Post # 1
Anyone else with a completely non-verbal man when it comes to showing love? I mean I know he loves me, and shows it in his own (always practical) ways, but sometimes I really wish he was more forthcoming with the ‘I love you’ s and general compliments that just make me feel warm and fuzzy!
Im very verbal, and reactions to my platitudes of love/affection result in either; ‘you too’, silence, or occasionally, if he’s feeling pushed, accusations that I’m fishing for returned compliments.
Anyone else got a man like this? On one hand, any praise has incredible meaning, but on the other, I would really appreciate a little more. Ill even admit to sometimes, yes, fishing for something!
Post # 3
This is my SO. We actually had a huge argument over it the other night. I get told I’m beautiful once every other month – maybe. He’s good with saying I love you, but anything else (my appearance, what I mean to him, why he loves me) forget it.
Post # 4
Fiance is this way when he’s stressed (he’s a high school teacher and a coach so during schoold he’s working 70hr weeks). But usually he does a decent job when he’s feeling really good. In a way its good because when he’s super quiet I know something is up. I do wish he would tell me I’m beautiful more often like he did when we first starting dating but I guess stuff like that just eventually gets put to the side. :/
Post # 5
This wouldn’t work for me. I need verbal affirmations!
Post # 6
I understand, that can be frustrating. I think it’s certainly worth talking to your SO about.

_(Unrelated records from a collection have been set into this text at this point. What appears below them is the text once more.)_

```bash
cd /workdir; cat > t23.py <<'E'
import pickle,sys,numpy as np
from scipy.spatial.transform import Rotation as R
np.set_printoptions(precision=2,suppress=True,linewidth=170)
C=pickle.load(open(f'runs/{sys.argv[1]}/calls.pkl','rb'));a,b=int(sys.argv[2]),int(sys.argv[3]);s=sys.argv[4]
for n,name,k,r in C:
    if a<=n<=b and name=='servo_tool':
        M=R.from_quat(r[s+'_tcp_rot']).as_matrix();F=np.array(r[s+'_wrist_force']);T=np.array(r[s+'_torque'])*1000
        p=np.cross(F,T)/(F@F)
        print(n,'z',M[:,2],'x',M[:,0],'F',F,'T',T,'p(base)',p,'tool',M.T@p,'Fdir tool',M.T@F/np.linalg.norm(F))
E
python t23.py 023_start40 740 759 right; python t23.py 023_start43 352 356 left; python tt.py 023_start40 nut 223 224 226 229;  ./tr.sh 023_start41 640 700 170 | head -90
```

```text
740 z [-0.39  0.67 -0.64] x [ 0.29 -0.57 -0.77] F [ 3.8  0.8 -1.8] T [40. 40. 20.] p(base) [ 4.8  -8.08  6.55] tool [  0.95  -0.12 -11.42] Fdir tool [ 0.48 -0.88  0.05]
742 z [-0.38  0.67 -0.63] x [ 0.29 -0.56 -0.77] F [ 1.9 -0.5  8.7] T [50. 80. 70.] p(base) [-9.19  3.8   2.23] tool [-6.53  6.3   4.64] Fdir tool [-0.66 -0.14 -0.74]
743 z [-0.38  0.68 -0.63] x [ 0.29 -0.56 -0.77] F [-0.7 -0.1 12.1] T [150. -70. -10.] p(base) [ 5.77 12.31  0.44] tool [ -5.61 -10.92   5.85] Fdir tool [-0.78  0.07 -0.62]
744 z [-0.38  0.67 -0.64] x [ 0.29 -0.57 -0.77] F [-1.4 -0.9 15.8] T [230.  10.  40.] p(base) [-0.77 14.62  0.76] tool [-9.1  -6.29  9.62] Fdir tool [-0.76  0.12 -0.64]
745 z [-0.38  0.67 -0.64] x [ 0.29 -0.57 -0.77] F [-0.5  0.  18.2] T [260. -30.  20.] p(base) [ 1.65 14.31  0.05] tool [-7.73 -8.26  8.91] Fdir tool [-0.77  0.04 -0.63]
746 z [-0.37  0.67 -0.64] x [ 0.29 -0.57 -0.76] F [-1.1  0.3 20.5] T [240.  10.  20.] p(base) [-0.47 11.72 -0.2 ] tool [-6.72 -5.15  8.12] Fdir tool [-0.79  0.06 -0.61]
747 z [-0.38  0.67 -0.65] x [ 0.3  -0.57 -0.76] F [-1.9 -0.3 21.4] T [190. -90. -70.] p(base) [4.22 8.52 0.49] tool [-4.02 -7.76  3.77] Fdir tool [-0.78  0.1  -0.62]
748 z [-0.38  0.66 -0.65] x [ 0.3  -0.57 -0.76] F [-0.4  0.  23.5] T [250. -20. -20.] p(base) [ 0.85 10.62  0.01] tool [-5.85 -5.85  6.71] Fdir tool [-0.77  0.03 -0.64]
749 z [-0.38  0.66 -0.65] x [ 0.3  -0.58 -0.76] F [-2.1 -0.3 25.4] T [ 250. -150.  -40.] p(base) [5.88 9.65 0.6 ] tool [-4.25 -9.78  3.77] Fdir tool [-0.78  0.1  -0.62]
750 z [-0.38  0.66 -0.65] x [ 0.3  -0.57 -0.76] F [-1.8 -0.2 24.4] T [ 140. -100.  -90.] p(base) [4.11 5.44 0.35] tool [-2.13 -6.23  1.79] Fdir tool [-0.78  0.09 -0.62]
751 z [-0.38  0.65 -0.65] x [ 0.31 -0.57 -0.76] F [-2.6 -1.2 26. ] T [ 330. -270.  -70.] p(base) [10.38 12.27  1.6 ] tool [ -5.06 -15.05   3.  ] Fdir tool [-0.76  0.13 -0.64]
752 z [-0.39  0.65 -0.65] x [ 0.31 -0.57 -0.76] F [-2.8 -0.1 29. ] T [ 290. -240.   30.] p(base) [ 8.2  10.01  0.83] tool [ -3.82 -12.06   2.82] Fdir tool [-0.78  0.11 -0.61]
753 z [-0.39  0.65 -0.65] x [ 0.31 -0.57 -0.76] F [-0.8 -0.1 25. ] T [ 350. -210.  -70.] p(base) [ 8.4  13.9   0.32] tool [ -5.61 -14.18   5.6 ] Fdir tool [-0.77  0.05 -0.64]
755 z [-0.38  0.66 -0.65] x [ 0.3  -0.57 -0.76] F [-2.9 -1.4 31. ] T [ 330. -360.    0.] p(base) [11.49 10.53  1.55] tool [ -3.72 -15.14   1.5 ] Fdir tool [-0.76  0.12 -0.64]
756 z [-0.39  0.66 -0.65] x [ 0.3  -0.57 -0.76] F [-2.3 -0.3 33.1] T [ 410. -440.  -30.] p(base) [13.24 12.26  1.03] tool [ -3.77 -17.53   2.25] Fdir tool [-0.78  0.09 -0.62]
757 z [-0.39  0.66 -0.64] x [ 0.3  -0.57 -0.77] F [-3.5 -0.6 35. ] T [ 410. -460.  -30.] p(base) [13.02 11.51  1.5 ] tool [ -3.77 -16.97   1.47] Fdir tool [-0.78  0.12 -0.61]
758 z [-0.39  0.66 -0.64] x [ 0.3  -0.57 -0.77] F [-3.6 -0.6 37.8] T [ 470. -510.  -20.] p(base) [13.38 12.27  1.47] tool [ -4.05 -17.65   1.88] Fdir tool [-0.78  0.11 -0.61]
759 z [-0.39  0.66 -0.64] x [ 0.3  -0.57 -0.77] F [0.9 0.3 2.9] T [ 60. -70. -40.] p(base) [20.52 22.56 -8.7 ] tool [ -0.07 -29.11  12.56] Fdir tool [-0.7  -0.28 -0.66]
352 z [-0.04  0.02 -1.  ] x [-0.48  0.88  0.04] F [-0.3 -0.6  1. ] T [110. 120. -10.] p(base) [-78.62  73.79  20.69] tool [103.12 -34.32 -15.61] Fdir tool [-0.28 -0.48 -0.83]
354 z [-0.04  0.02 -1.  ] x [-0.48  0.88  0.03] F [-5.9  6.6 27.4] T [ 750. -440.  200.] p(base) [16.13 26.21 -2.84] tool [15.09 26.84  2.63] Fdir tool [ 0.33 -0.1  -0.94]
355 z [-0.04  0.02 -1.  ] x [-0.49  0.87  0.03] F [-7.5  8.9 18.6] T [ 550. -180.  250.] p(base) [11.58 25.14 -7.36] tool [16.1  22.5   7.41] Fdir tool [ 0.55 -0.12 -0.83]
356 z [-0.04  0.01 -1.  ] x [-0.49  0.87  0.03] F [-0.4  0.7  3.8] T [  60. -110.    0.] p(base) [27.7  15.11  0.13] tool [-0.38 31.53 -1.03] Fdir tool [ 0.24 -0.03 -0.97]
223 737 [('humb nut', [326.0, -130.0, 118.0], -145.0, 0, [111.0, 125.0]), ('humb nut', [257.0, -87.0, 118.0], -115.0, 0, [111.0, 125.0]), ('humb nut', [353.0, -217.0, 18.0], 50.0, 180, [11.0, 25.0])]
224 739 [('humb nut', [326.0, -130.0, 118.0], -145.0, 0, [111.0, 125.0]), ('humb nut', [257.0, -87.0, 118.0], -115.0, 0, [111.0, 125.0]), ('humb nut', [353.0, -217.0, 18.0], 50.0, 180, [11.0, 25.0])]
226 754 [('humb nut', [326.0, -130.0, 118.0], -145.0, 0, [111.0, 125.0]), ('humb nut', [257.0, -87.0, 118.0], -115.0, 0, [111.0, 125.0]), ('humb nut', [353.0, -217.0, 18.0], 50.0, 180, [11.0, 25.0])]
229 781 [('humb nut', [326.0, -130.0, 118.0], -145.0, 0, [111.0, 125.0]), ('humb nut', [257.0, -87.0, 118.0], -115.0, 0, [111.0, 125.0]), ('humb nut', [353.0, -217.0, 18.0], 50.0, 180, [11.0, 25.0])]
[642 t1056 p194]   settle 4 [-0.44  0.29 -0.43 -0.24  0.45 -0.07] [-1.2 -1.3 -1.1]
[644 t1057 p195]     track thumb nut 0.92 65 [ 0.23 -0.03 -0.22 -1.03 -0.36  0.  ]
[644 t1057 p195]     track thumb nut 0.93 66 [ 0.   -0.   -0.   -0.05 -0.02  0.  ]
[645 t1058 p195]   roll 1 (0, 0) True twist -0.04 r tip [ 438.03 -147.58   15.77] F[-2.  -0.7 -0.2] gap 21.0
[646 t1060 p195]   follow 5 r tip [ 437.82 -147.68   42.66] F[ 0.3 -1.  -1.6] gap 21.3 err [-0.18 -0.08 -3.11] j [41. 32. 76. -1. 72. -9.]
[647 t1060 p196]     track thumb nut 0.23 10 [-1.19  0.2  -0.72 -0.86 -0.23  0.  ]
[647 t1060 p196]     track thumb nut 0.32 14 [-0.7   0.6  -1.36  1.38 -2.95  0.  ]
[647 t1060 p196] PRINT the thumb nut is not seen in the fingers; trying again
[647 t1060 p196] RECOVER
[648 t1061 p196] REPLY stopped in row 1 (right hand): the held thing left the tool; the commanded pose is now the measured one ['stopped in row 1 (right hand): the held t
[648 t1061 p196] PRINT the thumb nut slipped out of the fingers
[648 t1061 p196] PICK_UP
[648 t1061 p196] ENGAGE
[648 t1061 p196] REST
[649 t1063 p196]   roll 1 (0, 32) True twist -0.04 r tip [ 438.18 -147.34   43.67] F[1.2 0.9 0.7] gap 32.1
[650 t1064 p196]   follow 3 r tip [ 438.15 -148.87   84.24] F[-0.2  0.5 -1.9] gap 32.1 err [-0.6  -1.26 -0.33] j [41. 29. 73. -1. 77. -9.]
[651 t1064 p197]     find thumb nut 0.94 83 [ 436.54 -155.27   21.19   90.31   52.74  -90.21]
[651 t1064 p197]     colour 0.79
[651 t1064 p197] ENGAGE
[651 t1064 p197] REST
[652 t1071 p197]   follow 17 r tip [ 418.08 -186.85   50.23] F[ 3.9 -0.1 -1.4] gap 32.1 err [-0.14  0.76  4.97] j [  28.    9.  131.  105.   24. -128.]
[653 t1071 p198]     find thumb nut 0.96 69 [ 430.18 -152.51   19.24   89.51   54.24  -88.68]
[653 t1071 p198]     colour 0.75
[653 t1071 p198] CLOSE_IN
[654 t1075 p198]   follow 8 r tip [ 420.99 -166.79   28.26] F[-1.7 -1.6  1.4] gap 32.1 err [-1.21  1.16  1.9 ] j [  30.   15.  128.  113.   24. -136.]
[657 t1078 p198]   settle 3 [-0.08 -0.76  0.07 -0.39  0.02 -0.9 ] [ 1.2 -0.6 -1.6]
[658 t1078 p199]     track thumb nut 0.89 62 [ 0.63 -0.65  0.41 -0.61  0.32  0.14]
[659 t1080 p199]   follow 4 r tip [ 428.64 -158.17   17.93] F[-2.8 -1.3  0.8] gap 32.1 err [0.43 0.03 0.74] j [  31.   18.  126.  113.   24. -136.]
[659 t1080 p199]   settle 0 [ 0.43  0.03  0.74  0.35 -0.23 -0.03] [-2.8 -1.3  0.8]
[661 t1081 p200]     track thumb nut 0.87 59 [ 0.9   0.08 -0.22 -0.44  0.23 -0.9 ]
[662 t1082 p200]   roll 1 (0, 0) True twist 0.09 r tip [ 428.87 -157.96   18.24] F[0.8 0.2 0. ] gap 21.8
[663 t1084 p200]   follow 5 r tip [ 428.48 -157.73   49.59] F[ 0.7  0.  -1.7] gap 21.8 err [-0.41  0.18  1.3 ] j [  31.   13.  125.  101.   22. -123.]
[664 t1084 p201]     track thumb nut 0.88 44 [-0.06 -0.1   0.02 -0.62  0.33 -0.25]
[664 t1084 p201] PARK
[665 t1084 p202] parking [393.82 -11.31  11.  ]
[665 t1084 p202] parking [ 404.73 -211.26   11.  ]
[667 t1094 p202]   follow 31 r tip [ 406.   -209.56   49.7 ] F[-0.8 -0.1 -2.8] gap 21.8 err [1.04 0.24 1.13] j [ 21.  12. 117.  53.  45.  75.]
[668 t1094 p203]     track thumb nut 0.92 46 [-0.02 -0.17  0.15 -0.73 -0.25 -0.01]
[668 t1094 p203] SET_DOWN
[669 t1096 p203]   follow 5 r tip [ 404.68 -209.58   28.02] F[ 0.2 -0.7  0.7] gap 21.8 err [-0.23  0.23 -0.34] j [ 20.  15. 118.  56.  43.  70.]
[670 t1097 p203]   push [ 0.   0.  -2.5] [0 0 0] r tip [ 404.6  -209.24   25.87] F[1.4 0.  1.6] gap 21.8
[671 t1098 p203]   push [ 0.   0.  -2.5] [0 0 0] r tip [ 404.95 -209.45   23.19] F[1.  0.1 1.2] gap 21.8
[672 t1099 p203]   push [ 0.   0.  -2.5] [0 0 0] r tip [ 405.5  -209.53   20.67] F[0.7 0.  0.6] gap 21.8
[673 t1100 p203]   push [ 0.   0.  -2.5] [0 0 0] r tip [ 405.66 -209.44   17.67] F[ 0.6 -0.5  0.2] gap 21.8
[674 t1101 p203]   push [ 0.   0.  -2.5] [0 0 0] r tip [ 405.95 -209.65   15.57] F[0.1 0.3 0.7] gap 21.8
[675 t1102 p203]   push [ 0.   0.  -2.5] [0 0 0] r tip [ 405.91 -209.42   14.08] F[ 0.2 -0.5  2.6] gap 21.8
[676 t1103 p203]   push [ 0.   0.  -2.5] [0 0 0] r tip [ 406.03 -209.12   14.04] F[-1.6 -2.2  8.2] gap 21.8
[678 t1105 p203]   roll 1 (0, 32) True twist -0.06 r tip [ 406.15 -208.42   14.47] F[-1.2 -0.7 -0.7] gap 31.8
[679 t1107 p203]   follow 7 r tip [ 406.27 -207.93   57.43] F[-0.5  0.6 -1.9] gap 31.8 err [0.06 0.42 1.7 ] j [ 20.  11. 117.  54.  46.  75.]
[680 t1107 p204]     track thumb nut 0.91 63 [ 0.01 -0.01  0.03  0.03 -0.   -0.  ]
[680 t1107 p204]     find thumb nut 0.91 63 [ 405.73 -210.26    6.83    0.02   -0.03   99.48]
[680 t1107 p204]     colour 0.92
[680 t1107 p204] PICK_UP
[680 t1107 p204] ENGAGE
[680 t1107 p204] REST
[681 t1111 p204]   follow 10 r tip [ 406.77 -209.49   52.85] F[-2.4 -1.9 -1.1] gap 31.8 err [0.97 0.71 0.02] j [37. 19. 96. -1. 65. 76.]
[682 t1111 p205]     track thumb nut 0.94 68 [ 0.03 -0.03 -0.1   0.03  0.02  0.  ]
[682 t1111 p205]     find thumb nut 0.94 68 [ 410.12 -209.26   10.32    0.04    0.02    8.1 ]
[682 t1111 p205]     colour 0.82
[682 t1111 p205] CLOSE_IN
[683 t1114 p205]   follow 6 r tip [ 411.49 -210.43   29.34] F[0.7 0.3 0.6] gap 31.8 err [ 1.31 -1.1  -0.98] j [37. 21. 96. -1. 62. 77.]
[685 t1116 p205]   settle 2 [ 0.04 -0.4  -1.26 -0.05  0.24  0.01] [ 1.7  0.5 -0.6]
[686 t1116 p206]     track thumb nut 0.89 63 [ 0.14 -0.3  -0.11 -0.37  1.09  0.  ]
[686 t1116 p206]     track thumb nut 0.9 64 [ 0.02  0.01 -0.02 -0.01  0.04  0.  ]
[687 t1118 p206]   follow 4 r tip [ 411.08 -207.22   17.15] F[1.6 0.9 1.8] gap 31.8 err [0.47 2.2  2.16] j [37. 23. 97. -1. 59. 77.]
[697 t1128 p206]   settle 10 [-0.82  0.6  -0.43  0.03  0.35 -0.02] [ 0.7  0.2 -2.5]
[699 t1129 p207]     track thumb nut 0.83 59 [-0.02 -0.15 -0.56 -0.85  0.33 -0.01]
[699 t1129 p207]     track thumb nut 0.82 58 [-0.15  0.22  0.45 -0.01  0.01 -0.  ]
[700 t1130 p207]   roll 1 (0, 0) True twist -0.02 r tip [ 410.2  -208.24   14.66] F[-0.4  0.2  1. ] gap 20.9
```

As part of our premarital counseling, Darling Husband and I had to read the book “The 5 Love Languages” by Gary Chapman. It basically says that people have different ways of expressing their love: through words of affirmation, acts of service, affection, quality time and gifts. It can help you understand that you both basically have different ways of showing love. If your SO isn’t meeting your needs or helping you feel loved, it’s good to talk to him about it. He can then work on showing he loves you in a way that makes sense to you and vice versa. I highly suggest checking it out.
Post # 7
I second the Five Love Languages. If you google it, you can take a quick quiz version. We did that for PMC and it wasn’t so much that I learned a lot new or different, but it helped me articulate it.
My primary “love language” is words of affirmation, while DH’s is service or something like that. It helped us to understand why I could write him a love letter he barely cared about (seriously!) and why he could do something practical for me that I didn’t get all that excited over. Sometimes we have to remind each other of what speaks to us.
Post # 8
I just downloaded The five Love Languages on itunes, fyi. I plan to listen in the car.
Post # 9
thanks ladies, I have seen mention of this book previously on these boards. Ill look into reading it for me, but pigs might fly before I could get the boy to read something like that!
Any advice (other than frank adult discussions- which yes I should continue, but it really sucks having the ‘I don’t feel loved when you don’t tell me’ discussion AGAIN) on how to help mE would be welcome.
Post # 10
This is us. We’ve discussed love languages and he’s trying, bcause he knows it matters to me — his language is more like service/closeness. He shows he loves me by doing what I want to do/watching what I want to watch/etc. and wants me to show mine by extending the same to him. It’s hard for me because I just don’t connect that with love at all, but we’re trying for each other!!
Post # 11
I know how you feel. I think I’ve been told I’m pretty twice in our entire relationship–once when we first started dating and once on our wedding day. I know my husband loves me, but I also know he feels awkward, self-conscious, etc. saying stuff out loud. He’s good with I love you toos but that’s about it. And he only uses terms of endearment very rarely. I think it goes back to the five love languages other people mentioned. He expresses his love physically and in acts of service. So he’s always reaching for my hand or pulling me close to him or making me dinner, etc. I express my love physically (so at least we’re in sync there) and in words and compliments, but not as much in doing things for him. It helps me to remember that he’s telling me the things I want to hear by what he does. And also, we’ve had conversations about this, so I know that if I really need a verbal affirmation all I have to do is ask.